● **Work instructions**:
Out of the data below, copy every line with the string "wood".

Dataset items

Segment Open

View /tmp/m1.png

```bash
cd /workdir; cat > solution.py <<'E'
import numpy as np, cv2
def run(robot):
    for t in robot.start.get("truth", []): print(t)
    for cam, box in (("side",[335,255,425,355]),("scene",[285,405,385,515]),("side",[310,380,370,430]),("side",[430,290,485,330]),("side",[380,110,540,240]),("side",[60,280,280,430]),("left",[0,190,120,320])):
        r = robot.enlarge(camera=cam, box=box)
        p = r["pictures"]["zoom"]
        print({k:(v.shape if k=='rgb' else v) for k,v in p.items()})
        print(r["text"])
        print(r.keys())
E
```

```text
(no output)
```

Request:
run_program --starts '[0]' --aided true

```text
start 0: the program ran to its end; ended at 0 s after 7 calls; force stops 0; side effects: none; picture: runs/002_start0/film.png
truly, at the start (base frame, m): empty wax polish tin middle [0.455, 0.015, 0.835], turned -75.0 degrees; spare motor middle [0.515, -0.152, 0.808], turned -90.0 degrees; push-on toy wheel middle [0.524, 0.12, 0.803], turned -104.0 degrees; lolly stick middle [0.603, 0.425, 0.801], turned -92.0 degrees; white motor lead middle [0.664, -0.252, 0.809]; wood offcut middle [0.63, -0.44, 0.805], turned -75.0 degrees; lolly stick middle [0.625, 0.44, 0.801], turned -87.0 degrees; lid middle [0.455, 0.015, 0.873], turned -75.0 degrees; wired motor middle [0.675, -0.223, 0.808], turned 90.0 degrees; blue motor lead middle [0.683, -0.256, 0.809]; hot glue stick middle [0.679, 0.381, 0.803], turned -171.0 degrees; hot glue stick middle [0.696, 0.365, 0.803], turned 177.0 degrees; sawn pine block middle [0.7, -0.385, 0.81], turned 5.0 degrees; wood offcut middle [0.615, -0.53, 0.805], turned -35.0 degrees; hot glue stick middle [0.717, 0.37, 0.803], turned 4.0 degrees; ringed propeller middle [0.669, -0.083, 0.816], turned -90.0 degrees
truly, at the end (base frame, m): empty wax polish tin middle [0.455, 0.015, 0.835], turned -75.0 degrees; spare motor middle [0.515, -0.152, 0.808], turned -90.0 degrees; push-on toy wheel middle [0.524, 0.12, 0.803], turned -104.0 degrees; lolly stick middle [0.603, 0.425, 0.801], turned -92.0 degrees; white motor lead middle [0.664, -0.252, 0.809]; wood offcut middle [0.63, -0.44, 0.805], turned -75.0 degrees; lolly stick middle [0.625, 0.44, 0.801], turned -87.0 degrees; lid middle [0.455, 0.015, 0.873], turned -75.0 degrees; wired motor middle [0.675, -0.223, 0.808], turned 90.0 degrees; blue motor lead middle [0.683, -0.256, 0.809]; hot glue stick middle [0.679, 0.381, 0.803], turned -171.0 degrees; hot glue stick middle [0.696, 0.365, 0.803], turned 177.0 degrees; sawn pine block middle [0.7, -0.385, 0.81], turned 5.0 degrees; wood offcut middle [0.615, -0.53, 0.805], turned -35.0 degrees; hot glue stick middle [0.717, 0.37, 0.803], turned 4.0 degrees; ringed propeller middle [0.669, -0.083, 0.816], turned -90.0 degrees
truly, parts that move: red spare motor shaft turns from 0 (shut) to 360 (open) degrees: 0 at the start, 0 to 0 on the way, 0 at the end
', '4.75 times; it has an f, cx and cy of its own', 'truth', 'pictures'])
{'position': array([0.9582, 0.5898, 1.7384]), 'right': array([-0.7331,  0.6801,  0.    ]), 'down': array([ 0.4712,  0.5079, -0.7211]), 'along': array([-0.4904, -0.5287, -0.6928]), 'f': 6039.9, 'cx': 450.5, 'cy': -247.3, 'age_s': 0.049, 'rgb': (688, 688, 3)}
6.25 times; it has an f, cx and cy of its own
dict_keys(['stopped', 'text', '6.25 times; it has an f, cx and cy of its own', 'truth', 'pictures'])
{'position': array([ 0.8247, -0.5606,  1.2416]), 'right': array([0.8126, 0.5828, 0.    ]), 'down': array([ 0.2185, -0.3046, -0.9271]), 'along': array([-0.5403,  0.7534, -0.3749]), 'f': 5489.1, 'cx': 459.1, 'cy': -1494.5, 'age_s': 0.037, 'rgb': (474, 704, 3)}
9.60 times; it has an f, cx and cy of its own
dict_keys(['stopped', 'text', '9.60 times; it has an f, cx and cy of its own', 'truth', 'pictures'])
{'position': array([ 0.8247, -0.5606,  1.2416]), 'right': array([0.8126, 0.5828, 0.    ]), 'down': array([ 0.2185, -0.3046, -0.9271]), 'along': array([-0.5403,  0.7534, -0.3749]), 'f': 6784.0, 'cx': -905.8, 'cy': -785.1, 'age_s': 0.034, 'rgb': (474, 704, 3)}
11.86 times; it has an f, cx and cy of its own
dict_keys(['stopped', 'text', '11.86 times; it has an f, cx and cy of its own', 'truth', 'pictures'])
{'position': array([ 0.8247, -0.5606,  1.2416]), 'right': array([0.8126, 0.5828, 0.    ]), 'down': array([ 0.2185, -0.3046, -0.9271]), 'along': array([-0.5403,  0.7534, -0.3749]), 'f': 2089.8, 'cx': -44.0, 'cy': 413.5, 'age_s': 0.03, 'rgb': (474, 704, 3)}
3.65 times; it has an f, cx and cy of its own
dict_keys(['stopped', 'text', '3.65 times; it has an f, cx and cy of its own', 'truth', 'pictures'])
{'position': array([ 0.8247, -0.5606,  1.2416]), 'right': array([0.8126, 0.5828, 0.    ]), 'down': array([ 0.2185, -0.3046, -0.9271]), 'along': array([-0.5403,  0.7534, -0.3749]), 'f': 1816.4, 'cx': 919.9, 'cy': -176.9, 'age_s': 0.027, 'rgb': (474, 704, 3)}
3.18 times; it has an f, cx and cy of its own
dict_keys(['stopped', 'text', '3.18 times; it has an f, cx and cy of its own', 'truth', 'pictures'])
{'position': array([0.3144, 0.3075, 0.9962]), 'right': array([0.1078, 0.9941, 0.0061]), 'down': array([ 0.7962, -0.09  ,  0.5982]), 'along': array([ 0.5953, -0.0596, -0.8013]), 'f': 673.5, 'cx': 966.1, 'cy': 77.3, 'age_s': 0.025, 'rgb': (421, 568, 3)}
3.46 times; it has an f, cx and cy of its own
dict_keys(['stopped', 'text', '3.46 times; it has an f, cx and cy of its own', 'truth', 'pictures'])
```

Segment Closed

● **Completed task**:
truly, at the start (base frame, m): empty wax polish tin middle [0.455, 0.015, 0.835], turned -75.0 degrees; spare motor middle [0.515, -0.152, 0.808], turned -90.0 degrees; push-on toy wheel middle [0.524, 0.12, 0.803], turned -104.0 degrees; lolly stick middle [0.603, 0.425, 0.801], turned -92.0 degrees; white motor lead middle [0.664, -0.252, 0.809]; wood offcut middle [0.63, -0.44, 0.805], turned -75.0 degrees; lolly stick middle [0.625, 0.44, 0.801], turned -87.0 degrees; lid middle [0.455, 0.015, 0.873], turned -75.0 degrees; wired motor middle [0.675, -0.223, 0.808], turned 90.0 degrees; blue motor lead middle [0.683, -0.256, 0.809]; hot glue stick middle [0.679, 0.381, 0.803], turned -171.0 degrees; hot glue stick middle [0.696, 0.365, 0.803], turned 177.0 degrees; sawn pine block middle [0.7, -0.385, 0.81], turned 5.0 degrees; wood offcut middle [0.615, -0.53, 0.805], turned -35.0 degrees; hot glue stick middle [0.717, 0.37, 0.803], turned 4.0 degrees; ringed propeller middle [0.669, -0.083, 0.816], turned -90.0 degrees
truly, at the end (base frame, m): empty wax polish tin middle [0.455, 0.015, 0.835], turned -75.0 degrees; spare motor middle [0.515, -0.152, 0.808], turned -90.0 degrees; push-on toy wheel middle [0.524, 0.12, 0.803], turned -104.0 degrees; lolly stick middle [0.603, 0.425, 0.801], turned -92.0 degrees; white motor lead middle [0.664, -0.252, 0.809]; wood offcut middle [0.63, -0.44, 0.805], turned -75.0 degrees; lolly stick middle [0.625, 0.44, 0.801], turned -87.0 degrees; lid middle [0.455, 0.015, 0.873], turned -75.0 degrees; wired motor middle [0.675, -0.223, 0.808], turned 90.0 degrees; blue motor lead middle [0.683, -0.256, 0.809]; hot glue stick middle [0.679, 0.381, 0.803], turned -171.0 degrees; hot glue stick middle [0.696, 0.365, 0.803], turned 177.0 degrees; sawn pine block middle [0.7, -0.385, 0.81], turned 5.0 degrees; wood offcut middle [0.615, -0.53, 0.805], turned -35.0 degrees; hot glue stick middle [0.717, 0.37, 0.803], turned 4.0 degrees; ringed propeller middle [0.669, -0.083, 0.816], turned -90.0 degrees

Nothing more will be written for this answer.